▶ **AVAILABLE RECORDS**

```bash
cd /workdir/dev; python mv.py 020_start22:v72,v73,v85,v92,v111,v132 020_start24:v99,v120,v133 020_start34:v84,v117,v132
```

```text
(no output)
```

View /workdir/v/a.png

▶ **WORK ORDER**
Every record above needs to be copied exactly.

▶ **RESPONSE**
```bash
cd /workdir/dev; python mv.py 020_start22:v72,v73,v85,v92,v111,v132 020_start24:v99,v120,v133 020_start34:v84,v117,v132
```

```text
(no output)
```

View /workdir/v/a.png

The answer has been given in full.